Sure. Good question. Thanks for calling. Obviously, the first patient went very smoothly, but that was at a time when the hospital was not hit by COVID. They subsequently were hit by COVID pretty badly, including overflowing running over to the cancer hospital, and that embargoed use of patients, or having patients which come in that could get our treatment for COVID. Subsequently, where we are now is the thing has tapered off a bit. They're not as severe, which Steve mentioned earlier, and less in the ICU. Sorry, the head neck patients are hard to come by at present, and there's been a lot of screening.
What we're working with the University of Pittsburgh as well is thinking more broadly than them to be adding other hospital sites with other physicians that specialize in head and neck to increase numbers in those trials.
Yeah. I would just comment that one of the challenges in head and neck is having patients who have enough reserves, enough strength to tolerate the Hemopurifier. There may be people who are eligible by their disease, but because of their functional status, that is, that's been a challenge as well as with COVID. We've had some recent discussions with the PI about some attempts that we can make in a protocol supplement to broaden the inclusion criteria, and we're gonna pursue those. Additionally, as Chuck said, we're also currently drafting a protocol for an additional trial, which is more of a basket trial where you're looking at the effect of the Hemopurifier up front before KEYTRUDA in a number of different tumor types where KEYTRUDA is indicated.

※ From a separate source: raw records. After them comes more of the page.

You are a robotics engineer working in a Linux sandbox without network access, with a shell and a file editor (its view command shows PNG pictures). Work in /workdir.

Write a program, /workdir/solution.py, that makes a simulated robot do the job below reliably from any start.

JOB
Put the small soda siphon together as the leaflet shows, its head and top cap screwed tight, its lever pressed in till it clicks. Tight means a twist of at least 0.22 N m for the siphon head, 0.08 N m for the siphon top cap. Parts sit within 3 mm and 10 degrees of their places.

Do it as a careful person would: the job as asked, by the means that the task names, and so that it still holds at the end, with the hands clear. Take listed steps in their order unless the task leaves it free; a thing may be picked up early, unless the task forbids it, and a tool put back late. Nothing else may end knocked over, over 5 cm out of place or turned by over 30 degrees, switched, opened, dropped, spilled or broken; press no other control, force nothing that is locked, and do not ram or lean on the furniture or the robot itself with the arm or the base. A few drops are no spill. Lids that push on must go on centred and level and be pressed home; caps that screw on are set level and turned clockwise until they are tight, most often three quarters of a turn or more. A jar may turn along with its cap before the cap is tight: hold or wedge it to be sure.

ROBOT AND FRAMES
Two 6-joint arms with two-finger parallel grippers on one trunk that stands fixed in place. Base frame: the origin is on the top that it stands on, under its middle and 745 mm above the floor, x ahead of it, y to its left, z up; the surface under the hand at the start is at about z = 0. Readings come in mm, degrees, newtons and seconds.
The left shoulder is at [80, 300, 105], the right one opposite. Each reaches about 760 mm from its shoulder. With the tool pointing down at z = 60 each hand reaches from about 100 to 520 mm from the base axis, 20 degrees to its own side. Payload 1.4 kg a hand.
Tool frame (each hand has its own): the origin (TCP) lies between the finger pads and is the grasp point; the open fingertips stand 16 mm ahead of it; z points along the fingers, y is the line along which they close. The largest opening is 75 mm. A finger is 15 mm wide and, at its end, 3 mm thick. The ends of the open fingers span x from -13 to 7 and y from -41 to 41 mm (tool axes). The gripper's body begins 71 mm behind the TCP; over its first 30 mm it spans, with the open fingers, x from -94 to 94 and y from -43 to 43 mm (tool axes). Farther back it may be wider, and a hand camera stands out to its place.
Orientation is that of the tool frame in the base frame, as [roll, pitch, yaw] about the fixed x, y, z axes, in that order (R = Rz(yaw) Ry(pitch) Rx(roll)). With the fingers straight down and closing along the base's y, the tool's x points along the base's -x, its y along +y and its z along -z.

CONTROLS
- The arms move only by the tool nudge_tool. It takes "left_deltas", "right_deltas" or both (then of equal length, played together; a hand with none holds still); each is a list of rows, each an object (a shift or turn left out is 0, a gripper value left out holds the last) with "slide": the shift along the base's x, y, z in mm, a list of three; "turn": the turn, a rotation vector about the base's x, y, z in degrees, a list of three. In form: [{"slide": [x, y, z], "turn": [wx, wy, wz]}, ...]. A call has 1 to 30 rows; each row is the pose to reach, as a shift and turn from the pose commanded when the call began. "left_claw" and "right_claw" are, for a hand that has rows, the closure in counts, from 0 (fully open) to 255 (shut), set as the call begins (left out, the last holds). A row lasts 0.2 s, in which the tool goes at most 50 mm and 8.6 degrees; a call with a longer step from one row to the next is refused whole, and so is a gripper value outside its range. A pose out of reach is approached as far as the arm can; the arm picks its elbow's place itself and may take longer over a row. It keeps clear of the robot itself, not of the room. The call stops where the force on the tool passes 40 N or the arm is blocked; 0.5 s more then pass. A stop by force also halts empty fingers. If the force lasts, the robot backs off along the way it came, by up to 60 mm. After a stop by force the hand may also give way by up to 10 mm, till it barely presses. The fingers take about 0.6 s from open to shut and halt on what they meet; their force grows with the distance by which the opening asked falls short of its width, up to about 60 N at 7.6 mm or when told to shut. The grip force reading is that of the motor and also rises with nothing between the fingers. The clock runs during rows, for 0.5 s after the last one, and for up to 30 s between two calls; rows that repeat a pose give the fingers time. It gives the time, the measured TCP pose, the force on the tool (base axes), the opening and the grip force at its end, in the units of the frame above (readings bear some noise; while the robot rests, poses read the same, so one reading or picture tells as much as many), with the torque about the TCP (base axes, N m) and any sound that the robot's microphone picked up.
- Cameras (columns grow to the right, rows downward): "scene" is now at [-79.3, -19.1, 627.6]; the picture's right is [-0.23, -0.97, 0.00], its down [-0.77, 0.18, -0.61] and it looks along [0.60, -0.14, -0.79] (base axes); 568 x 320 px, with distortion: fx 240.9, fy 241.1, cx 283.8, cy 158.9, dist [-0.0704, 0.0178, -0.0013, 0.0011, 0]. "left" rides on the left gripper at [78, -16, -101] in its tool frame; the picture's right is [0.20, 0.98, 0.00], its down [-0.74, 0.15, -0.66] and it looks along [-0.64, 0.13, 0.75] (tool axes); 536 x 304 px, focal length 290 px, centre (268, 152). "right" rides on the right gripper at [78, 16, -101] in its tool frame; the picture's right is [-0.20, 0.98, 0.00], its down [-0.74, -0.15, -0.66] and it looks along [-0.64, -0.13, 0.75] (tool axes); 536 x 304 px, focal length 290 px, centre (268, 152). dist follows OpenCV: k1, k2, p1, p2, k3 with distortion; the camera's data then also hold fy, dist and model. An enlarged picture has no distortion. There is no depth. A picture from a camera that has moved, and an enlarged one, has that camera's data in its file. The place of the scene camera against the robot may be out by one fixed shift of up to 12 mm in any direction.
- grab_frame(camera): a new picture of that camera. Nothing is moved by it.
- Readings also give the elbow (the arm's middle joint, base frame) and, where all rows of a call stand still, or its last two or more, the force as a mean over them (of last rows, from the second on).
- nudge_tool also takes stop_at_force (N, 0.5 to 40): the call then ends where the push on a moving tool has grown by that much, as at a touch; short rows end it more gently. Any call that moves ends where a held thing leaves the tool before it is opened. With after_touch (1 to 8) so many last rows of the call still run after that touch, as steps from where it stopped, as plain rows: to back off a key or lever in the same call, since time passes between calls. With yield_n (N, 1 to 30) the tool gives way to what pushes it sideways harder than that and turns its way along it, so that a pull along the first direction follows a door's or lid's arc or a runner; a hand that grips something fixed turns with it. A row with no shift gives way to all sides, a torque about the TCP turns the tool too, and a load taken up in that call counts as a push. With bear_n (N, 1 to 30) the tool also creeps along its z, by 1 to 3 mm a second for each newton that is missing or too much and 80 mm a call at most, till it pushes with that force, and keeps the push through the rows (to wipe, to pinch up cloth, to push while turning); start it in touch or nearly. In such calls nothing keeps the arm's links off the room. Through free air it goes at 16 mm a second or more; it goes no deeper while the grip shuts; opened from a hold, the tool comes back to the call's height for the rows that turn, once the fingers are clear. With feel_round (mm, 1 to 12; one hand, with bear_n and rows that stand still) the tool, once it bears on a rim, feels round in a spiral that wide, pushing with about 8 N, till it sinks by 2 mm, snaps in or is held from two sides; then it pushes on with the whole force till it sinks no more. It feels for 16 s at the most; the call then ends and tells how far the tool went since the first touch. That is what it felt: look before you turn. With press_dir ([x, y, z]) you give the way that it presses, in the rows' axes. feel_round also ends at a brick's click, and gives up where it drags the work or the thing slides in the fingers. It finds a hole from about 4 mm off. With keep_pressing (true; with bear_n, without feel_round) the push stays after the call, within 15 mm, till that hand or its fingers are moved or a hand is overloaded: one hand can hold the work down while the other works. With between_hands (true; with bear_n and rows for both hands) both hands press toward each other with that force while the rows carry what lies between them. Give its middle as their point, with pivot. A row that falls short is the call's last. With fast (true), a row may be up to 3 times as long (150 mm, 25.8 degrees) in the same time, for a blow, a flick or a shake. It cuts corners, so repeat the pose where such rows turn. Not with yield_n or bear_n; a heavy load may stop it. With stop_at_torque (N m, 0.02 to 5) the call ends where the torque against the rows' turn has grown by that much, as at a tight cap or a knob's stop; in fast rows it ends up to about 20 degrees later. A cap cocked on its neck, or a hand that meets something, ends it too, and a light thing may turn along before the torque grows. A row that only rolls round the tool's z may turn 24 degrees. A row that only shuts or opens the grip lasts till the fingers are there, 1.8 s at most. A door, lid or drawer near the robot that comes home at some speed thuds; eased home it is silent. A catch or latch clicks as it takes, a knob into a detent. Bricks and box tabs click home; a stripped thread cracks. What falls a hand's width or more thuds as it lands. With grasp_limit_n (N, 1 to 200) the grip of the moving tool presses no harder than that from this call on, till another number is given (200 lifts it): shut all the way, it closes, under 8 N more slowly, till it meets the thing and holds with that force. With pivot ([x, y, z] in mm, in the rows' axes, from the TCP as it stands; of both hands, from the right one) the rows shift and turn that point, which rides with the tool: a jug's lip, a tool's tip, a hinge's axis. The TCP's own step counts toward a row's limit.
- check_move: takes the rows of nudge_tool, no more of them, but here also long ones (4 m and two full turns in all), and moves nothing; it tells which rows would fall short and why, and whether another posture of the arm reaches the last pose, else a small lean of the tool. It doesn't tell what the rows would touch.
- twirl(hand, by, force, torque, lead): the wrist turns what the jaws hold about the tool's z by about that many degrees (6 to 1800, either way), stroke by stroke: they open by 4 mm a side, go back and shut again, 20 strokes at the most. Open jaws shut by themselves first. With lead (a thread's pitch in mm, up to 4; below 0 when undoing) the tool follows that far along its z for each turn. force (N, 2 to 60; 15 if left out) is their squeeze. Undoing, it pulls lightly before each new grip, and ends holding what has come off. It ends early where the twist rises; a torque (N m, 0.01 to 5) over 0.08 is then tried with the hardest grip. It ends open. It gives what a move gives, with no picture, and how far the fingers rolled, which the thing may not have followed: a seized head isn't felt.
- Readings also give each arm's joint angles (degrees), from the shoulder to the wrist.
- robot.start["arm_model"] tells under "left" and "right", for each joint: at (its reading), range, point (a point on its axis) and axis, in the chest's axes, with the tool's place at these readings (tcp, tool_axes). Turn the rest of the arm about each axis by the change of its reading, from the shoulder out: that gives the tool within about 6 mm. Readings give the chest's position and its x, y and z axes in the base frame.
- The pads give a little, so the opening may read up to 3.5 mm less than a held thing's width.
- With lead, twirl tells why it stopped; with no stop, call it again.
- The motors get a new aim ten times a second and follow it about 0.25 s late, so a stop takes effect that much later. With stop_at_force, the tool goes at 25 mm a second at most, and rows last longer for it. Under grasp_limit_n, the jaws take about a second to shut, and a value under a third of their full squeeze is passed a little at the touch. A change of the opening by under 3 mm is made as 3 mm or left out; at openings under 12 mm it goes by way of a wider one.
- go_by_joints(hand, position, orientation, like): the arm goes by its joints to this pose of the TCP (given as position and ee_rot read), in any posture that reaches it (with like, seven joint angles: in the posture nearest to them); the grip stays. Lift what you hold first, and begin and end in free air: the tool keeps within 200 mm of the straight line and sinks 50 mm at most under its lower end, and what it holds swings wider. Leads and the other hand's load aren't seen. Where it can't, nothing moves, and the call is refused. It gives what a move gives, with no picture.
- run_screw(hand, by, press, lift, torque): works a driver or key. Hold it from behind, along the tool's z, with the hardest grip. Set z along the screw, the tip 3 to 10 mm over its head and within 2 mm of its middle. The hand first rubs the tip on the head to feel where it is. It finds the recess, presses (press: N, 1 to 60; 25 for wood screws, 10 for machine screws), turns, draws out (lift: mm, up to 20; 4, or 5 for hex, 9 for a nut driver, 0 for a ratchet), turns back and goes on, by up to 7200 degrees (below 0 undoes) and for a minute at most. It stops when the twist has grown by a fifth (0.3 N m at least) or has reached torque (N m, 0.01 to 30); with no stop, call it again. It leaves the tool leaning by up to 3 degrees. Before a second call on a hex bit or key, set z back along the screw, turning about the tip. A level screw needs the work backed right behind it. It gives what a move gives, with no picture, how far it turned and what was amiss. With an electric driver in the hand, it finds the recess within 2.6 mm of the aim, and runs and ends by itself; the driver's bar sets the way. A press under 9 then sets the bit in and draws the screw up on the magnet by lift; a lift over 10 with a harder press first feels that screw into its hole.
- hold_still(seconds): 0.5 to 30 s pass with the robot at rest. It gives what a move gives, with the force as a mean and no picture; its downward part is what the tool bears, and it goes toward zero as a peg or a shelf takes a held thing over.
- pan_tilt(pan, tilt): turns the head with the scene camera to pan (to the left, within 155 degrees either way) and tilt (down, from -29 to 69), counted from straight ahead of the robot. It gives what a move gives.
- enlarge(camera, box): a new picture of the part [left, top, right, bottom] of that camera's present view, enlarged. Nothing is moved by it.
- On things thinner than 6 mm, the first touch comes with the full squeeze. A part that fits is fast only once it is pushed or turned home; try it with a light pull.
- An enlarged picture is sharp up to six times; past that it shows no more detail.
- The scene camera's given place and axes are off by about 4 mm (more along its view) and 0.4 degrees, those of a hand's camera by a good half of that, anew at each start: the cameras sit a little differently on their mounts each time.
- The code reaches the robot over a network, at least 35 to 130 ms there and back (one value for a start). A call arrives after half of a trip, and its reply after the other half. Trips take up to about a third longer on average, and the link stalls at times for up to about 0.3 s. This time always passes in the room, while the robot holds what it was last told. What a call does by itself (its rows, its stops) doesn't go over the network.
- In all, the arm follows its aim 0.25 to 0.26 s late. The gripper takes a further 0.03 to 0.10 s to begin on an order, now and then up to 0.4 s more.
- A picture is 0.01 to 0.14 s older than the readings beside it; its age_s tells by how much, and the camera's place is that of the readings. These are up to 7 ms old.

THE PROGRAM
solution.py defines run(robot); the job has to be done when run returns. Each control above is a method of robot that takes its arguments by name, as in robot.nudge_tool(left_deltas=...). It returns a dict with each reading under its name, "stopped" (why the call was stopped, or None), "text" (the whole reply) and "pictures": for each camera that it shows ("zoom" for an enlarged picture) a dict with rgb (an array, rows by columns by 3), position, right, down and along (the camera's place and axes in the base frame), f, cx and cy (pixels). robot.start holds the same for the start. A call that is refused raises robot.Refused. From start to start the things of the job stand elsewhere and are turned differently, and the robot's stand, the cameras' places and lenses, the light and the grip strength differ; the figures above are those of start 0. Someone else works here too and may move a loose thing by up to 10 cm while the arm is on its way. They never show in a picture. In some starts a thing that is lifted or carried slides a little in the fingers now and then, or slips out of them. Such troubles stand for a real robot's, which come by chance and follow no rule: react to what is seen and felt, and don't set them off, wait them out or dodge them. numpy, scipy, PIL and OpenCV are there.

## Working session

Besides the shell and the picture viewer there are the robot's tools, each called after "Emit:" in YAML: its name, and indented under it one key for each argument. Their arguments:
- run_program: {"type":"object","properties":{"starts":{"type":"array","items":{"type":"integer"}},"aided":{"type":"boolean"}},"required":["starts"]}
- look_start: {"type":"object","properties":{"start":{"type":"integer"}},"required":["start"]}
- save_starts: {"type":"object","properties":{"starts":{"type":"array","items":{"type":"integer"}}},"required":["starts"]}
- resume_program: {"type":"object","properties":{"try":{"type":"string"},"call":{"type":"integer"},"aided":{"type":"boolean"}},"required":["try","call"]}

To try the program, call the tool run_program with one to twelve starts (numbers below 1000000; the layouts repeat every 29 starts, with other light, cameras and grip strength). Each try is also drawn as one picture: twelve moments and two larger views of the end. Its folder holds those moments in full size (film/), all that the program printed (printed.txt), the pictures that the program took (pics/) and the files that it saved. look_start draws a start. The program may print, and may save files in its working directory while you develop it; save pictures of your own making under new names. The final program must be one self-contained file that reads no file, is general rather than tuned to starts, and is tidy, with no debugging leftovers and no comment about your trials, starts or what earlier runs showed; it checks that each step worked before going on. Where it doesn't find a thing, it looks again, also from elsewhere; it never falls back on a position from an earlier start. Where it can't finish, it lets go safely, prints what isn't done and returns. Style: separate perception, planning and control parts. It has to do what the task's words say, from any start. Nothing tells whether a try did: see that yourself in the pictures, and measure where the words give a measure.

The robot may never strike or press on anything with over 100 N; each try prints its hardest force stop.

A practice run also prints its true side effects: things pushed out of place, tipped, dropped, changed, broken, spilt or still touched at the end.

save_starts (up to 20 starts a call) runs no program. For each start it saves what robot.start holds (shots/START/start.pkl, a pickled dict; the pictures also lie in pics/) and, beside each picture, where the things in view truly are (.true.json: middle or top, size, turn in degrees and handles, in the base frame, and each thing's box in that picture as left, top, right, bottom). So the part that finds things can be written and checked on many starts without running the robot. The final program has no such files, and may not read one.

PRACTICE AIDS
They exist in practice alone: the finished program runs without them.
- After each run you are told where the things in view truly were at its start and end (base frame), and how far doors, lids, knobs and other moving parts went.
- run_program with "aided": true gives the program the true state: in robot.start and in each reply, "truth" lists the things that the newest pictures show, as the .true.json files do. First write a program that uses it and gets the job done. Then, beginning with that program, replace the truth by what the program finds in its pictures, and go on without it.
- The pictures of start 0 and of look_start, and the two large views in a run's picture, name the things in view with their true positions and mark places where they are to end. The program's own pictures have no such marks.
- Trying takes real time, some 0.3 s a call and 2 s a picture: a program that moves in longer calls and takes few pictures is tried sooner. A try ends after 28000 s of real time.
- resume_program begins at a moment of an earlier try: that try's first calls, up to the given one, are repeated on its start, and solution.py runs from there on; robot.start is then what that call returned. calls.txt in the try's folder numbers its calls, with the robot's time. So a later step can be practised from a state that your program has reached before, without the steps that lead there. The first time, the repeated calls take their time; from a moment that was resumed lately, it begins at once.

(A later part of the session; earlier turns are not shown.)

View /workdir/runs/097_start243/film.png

We're rapidly pursuing getting that protocol draft written so that we could get that trial going.
Right. 'Cause KEYTRUDA is used for a number of different cancers. What do you think would be the logical next cancer to look at after head and neck with KEYTRUDA?
In a basket trial, we would include a number of different tumor types, and what we would particularly be interested in looking at is can we restore responsiveness to KEYTRUDA in people who've had a run-in period and are showing signs that they're failing? 'Cause that is actually 70% of the people who get KEYTRUDA ultimately go on to fail. If we can actually restore their responsiveness in a number of tumor types, that would be the next strategy.
Okay, that makes sense. Just to Chuck's point that some patients are not strong enough to withstand the Hemopurifier, how do you measure that? How do you determine?
Yes.
Is it a number of factors?
Yeah.
Is there a specific determinant?
Yeah. There's a number of grading and scoring scales that describe someone's functional status, and you include those in your inclusion criteria to make sure that you have somebody who is not severely debilitated from their cancer. There are standard scoring-
Okay.
to grade that.
Okay. Thank you very much. I appreciate it. That was helpful.
Thanks, Anthony.
This concludes our question and answer session. I would like to turn the conference back over to Dr. Charles Fisher for any closing remarks.
We'd like to thank everybody for joining us on this call today, to discuss our fourth quarter results. We look forward to keeping you up to date on future calls, and thank you very much for joining, and have a good day. Goodbye.
The conference is now concluded. Thank you for attending today's presentation. You may now disconnect.